En “La invención de México” (Planeta, 2008), Héctor Aguilar Camín escribe sobre el nacionalismo revolucionario –la justificación ideológica del PRI durante sus primeros 50 años-: “Fue indigenista y antiespañol, como el patriotismo criollo, pero también fue proteccionista y tutelar, como las leyes de Indias (…); fue jacobino, laico y republicano, como la reforma liberal, pero no fue democrático, sino centralizador, presidencialista y autoritario”.

 

 
La historia del Revolucionario Institucional –Octavio Paz señalaría la aparente contradicción de ser “revolucionario” y también “institucional”- no puede entenderse sin la Revolución Mexicana. Tras años de lucha intestina, Plutarco Elías Calles tuvo la visión de aglutinar las fuerzas regionales que, tras el conflicto, se quedaron con poder y fusiles, pero sin organización. Calles les dio a estos caciques y “hombres fuertes” una arena política –el Partido Nacional Revolucionario (PNR)- para gestionar el reparto del poder. Se podría decir que, tras bambalinas, la agrupación buscaba evitar nuevos alzamientos rupturistas de corte caciquil. Con la Revolución había sido suficiente.

 

 
Ya con Lázaro Cárdenas en la silla –y con Calles en el exilio-, el PNR pasaría a llamarse Partido de la Revolución Mexicana (PRM). Éste general michoacano fue el verdadero arquitecto del poder tricolor. Fue él quien le dio el carácter corporativo que sustentaría su fuerza partidista durante las siguientes décadas, al crear los “sectores” de aglutinación social del partido: popular, obrero, campesino y militar, éste último siendo eliminado, afortunadamente, unos años después. Ya en 1946, sería Miguel Alemán quien le bautizaría con el mítico “PRI”.

 

 
Éstas siglas han sido sinónimo de instituciones sociales trascendentales para los mexicanos –la creación del IMSS, del ISSSTE, de la Comisión Nacional de Libros de Textos Gratuitos, etc.- pero también de represión, antidemocracia y en no pocas ocasiones, corrupción –el 68, el “fraude patriótico” en 1986, diversos exgobernadores-. Yo entiendo: son raros los caminos que solo son en línea recta; más si han durado 88 años. Es entendible que el PRI, sobre todo por su historia en los gobiernos nacionales, no sea visto siempre como el mejor aliado de la ciudadanía.
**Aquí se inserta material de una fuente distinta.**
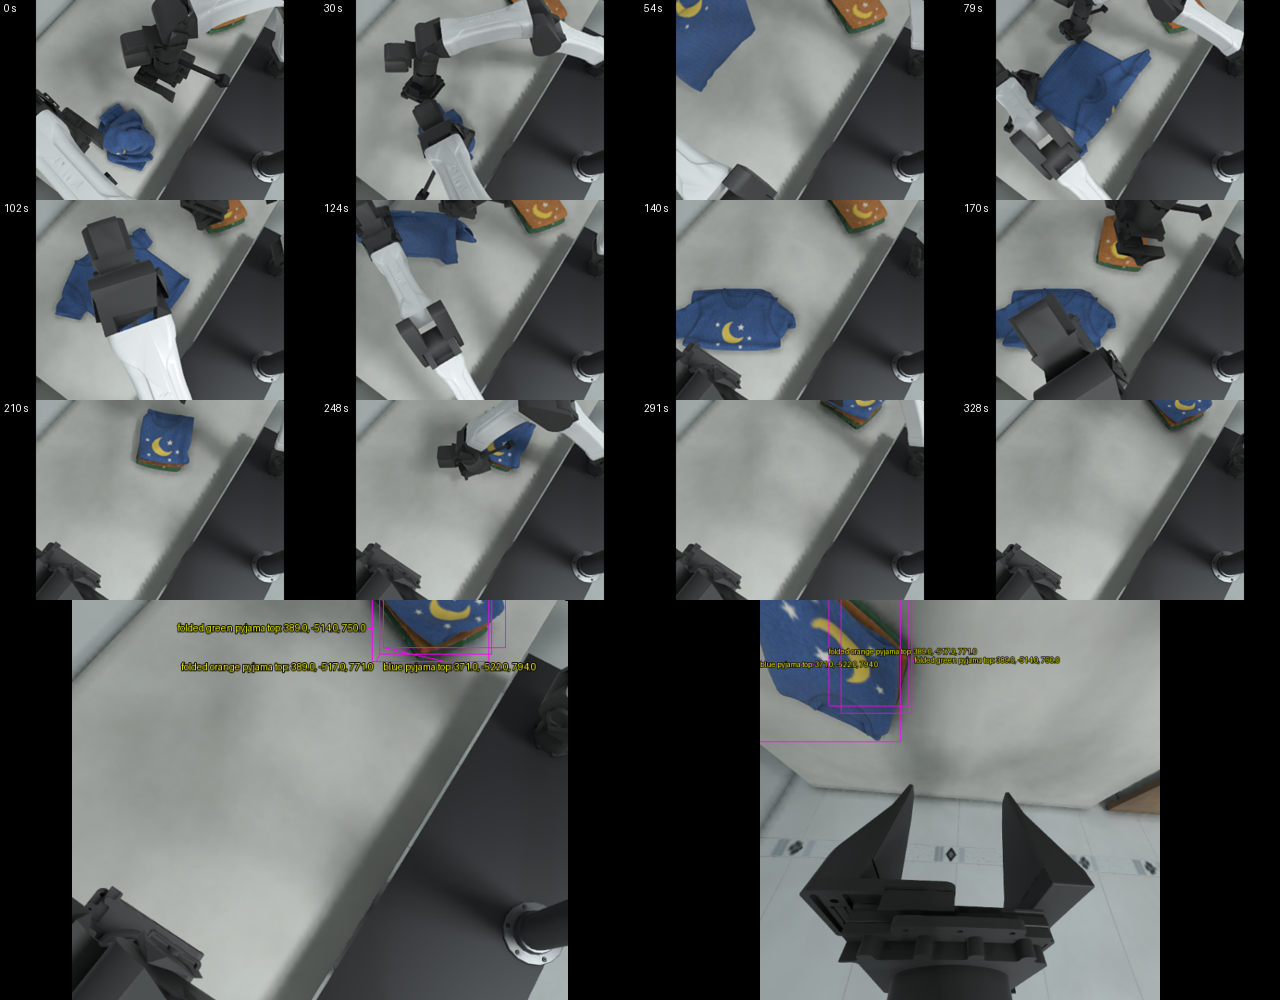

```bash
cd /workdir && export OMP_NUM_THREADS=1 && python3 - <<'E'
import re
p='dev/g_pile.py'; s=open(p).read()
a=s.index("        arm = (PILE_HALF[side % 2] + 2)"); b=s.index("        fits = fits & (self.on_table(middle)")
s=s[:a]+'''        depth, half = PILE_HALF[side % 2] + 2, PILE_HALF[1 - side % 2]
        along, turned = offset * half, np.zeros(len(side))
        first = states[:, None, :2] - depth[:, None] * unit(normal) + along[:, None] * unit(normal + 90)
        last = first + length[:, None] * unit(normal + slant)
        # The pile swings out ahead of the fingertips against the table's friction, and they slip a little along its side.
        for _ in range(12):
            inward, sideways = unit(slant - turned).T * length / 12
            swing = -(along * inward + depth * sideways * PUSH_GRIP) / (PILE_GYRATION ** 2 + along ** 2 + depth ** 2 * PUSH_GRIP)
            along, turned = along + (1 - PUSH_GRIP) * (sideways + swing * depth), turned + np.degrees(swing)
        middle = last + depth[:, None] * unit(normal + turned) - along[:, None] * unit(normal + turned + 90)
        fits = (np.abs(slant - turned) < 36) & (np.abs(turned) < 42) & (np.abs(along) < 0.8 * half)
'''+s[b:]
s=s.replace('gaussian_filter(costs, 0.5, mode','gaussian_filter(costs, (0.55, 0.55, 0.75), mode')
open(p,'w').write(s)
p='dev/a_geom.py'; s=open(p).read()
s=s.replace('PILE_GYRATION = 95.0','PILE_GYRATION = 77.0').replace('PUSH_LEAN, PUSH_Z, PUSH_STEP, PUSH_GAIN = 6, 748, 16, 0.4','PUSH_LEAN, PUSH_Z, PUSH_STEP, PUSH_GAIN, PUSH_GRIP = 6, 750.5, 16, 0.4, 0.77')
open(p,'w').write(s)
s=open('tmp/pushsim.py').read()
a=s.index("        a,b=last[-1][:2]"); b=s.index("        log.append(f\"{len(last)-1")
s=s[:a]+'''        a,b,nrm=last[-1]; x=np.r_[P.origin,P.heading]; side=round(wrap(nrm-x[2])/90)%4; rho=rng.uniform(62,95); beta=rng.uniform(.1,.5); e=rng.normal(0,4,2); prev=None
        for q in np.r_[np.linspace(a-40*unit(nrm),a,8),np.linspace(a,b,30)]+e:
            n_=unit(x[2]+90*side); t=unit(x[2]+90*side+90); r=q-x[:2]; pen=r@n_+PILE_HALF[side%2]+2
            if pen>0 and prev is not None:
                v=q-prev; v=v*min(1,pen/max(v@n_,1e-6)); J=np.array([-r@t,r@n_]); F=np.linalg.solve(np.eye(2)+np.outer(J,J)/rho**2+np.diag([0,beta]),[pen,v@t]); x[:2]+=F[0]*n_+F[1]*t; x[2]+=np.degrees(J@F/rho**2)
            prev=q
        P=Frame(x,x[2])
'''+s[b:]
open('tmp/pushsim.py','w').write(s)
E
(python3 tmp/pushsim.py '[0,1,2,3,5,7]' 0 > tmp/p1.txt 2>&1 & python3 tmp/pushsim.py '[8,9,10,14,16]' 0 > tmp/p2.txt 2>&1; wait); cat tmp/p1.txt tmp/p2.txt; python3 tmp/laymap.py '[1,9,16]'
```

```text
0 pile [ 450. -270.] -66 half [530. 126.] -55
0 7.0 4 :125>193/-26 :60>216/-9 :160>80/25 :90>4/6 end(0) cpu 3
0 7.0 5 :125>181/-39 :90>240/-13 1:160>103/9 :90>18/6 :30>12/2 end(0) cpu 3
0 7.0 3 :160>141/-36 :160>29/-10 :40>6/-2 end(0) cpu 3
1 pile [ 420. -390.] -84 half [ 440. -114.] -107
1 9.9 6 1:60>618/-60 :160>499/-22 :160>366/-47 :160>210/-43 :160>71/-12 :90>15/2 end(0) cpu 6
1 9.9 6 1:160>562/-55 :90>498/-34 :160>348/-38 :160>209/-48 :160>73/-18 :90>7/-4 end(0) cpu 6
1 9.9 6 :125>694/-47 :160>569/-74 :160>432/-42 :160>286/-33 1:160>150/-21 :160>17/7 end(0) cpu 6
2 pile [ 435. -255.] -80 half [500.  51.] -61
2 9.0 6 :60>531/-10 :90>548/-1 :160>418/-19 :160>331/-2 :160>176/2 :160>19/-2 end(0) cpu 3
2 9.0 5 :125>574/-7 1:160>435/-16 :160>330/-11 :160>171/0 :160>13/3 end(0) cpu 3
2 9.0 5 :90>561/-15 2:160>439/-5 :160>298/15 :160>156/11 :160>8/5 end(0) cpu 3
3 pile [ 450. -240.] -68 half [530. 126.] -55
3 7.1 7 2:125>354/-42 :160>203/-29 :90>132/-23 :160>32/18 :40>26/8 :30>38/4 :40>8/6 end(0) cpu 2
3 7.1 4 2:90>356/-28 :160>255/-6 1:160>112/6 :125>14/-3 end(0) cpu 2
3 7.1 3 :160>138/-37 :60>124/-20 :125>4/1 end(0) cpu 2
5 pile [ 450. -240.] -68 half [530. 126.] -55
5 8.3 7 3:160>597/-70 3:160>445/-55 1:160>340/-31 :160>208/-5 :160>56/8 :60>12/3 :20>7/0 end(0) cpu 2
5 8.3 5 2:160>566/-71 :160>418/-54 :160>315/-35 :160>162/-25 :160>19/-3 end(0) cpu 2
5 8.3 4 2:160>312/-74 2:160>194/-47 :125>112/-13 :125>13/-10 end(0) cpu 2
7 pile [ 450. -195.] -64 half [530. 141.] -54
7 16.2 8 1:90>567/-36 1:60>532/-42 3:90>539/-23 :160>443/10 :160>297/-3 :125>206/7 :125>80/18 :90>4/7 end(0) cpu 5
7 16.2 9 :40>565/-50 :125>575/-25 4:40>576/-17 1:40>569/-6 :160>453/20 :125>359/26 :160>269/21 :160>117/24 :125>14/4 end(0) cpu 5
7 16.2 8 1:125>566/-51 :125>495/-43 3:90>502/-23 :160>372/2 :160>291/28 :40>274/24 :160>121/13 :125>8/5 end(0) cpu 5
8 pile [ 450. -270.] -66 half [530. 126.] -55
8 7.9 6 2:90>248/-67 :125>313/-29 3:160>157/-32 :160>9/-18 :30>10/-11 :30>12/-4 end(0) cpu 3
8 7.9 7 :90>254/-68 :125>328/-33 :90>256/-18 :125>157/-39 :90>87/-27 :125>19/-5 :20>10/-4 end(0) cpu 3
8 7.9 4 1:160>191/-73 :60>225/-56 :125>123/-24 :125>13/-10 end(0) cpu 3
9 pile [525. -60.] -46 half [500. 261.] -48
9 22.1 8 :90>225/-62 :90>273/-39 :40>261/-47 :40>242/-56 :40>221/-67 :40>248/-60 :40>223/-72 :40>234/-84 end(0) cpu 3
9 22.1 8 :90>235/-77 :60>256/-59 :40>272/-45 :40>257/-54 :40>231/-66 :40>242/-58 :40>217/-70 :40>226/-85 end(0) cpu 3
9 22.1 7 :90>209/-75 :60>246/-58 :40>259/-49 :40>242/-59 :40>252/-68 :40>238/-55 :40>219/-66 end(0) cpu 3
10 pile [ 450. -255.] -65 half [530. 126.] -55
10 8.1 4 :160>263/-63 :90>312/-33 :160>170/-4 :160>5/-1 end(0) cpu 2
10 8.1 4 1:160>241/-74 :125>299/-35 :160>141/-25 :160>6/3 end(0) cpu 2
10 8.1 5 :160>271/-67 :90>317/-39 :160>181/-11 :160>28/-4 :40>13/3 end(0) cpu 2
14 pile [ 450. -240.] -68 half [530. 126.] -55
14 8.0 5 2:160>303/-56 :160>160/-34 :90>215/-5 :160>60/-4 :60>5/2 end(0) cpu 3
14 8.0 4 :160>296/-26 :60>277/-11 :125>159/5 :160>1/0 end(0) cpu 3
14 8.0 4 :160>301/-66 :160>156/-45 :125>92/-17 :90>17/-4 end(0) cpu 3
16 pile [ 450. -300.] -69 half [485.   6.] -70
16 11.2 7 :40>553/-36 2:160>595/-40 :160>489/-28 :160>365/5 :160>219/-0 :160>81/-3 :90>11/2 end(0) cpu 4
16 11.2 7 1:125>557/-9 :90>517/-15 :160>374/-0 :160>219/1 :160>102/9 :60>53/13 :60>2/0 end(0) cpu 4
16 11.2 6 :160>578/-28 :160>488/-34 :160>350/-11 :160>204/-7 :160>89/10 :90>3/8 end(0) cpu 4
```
Después de todo, gobernar es siempre tarea desgastante, sujeta al juicio de la historia, a las variables económicas, pero también al humor social del momento.

 

 
El sábado pasado, el PRI cumplió 88 años. Es, probablemente, en términos de imagen y aceptación, su segundo momento más difícil siendo gobierno –el primero siendo la derrota del 2000-. En vísperas de la celebración, Francisco Labastida, excandidato presidencial, reconoció que “los problemas del país son los problemas del partido”, y admitió que deben tener mayor firmeza para combatir la corrupción. César Camacho, exlíder nacional, admite que “no obstante que es el partido con el mayor número de militantes, estos resultan insuficientes para ganar una elección”, por lo que tienen que evitar la “miopía”. Otro expresidente nacional, Pedro Joaquín Coldwell, sostiene que “el partido afronta (…) el escepticismo y censura de un segmento de la sociedad que está cuestionando a los partidos políticos” (Reforma, 03/03/17).

 

 
Lo he escrito antes y lo escribo ahora: el PRI es la organización política más grande e importante de nuestro país, y no exagero al decir que reformar al PRI para bien es, en cierta medida, reformar a México para bien. El PRI no debe esperar a ver si pierde el Estado de México o el 2018 para iniciar su transición de un partido de sectores corporativos a uno de ciudadanos, cosa que nunca ha sido –la catarsis en la victoria puede que sea más cómoda que en la derrota, pero seguro es menos profunda-.

 

 
El primer paso, sabido por todos los priistas, es acabar con el pecado cultural-político del partido: los criterios muchas veces arbitrarios –y siempre secretos- en su selección de candidatos, que suelen priorizar nombres, complicidades, cuotas, todo, antes que méritos, y de paso desaniman las aspiraciones de crecimiento del priista común por sentir que “todo está arreglado”. Democracia interna no como idealismo, no como eterna bandera disidente, sino como medida de justicia para con la militancia y como condición mínima para el salto al siglo XXI. Los jerarcas priistas deben, ya no digo devolver porque sería mentir, pero dar más poder al militante que sí cree en el tricolor y sí se la juega por éste. Sin su base de gente, el PRI son solo cuatro o cinco individuos.